You can type something else and see if Poncho understands:
What a sly guy!
Why should we care?
I can think of several reasons why Information Developers should pay close attention to the emerging chatbots trend.
Reason 1: Chatbots require good writing
With bots employing the conversational user interface, the quality script is a major component of a bot’s success. Bot’s authors must possess exceptional audience analysis skill, understand user goals, and be able to write with empathy—the qualities required from InfoDevs. Well, and have a good sense of humor.
Now, take a look at how it is done:
- Here is a great story about experiences and lessons learned of a TechComm team working on a chatbot script for the first time.
- I also invite you to read a great experience-sharing post about dealing with conversational design form the content writer’s perspective.
Reason 2: Chatbots are a channel for our existing deliverables
Use cases for chatbots are not limited to helping a user perform a simple practical task, such as ordering pizza, getting news reports, or booking a hotel. Chatbots can also help users out with an application or website, offering relevant Help topics, FAQ sections, or knowledge base entries.
What would it mean in practice? As Ellis Pratt suggests, we need to make sure that our writing is chatbot-ready.
To be provided via a chatbot medium, our writing should be structured so that chatbots can process its meaning or semantics, for example, reading metadata or keywords from the tag in HTML. Metadata would help a chatbot “understand” which topic is relevant to a user’s question. Metadata can include a component and feature name, task, user role (admin or non-admin user), and more.

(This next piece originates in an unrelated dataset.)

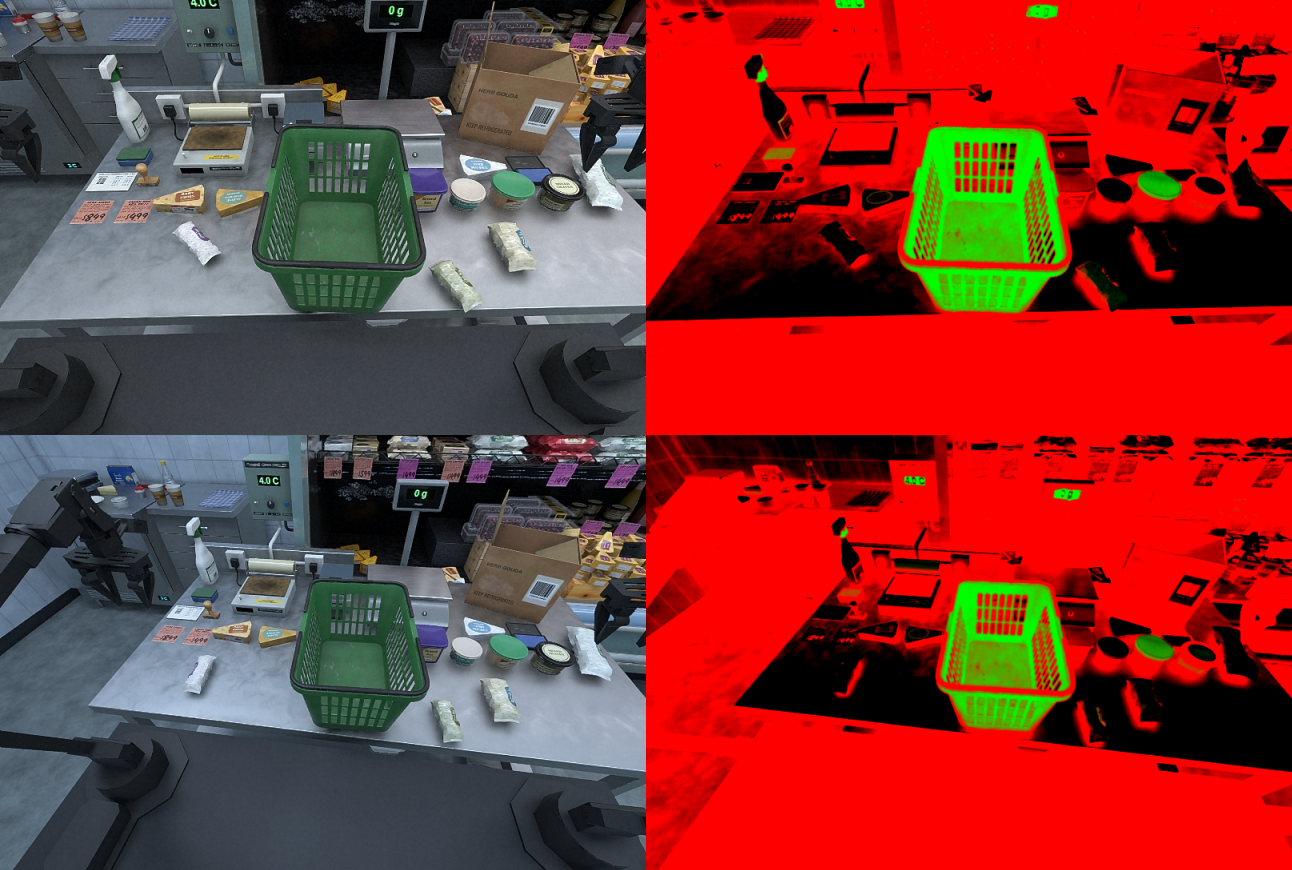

Additionally, we get one more reason to make sure that each topic answers one specific question a user might ask.
Chatbots are coming. In fact, they are already here, so let’s not overlook this trend as it gains momentum. Being aware might be your competitive advantage. Even if you are not writing for a chatbot now, you can keep this potential possibility in mind.
What are your experiences with chatbots? What do you think of a chatbot delivering users Help topics? Please share your ideas.